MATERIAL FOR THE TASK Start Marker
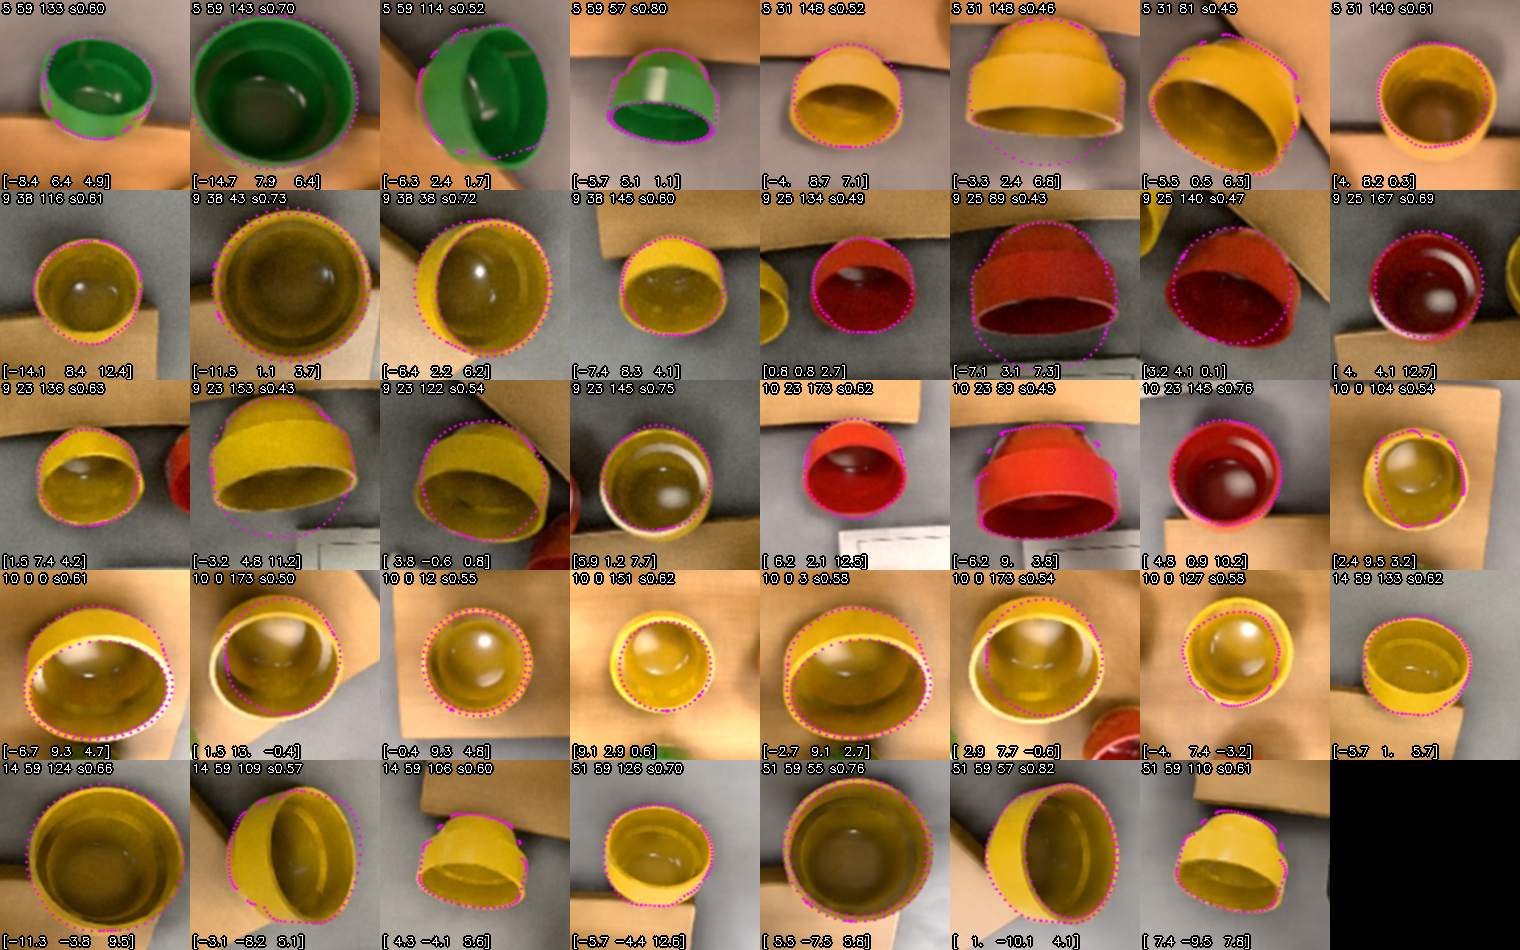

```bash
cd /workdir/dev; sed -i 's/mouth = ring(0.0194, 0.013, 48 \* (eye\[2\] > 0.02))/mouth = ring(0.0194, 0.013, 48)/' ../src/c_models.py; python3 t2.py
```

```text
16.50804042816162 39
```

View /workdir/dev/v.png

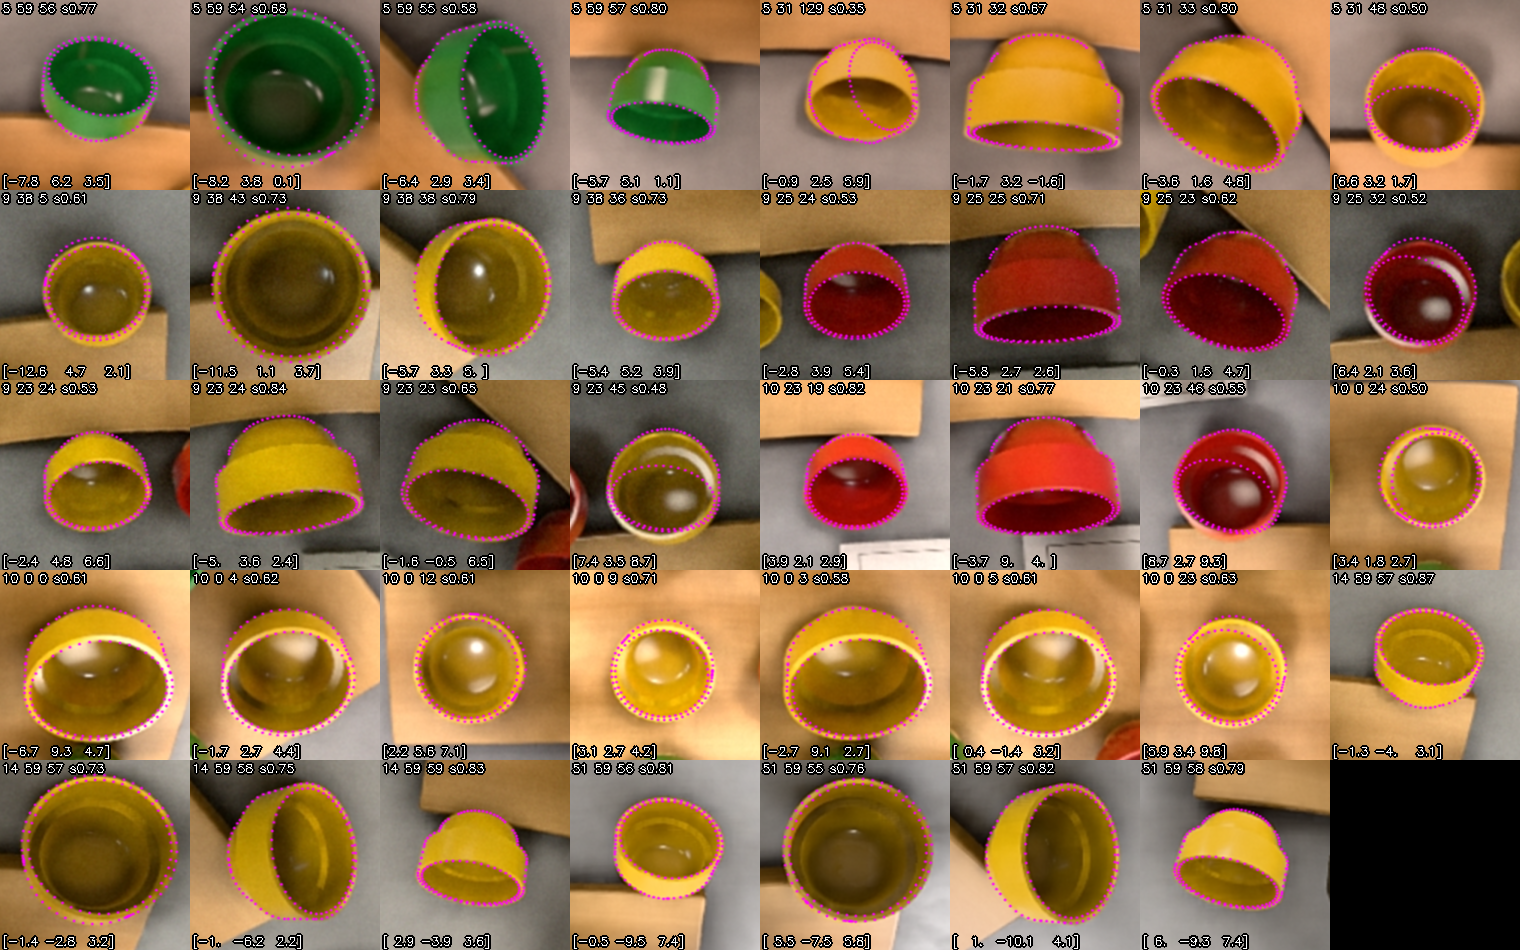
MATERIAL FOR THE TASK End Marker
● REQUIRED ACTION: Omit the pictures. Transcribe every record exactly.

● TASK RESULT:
```bash
cd /workdir/dev; sed -i 's/mouth = ring(0.0194, 0.013, 48 \* (eye\[2\] > 0.02))/mouth = ring(0.0194, 0.013, 48)/' ../src/c_models.py; python3 t2.py
```

```text
16.50804042816162 39
```

View /workdir/dev/v.png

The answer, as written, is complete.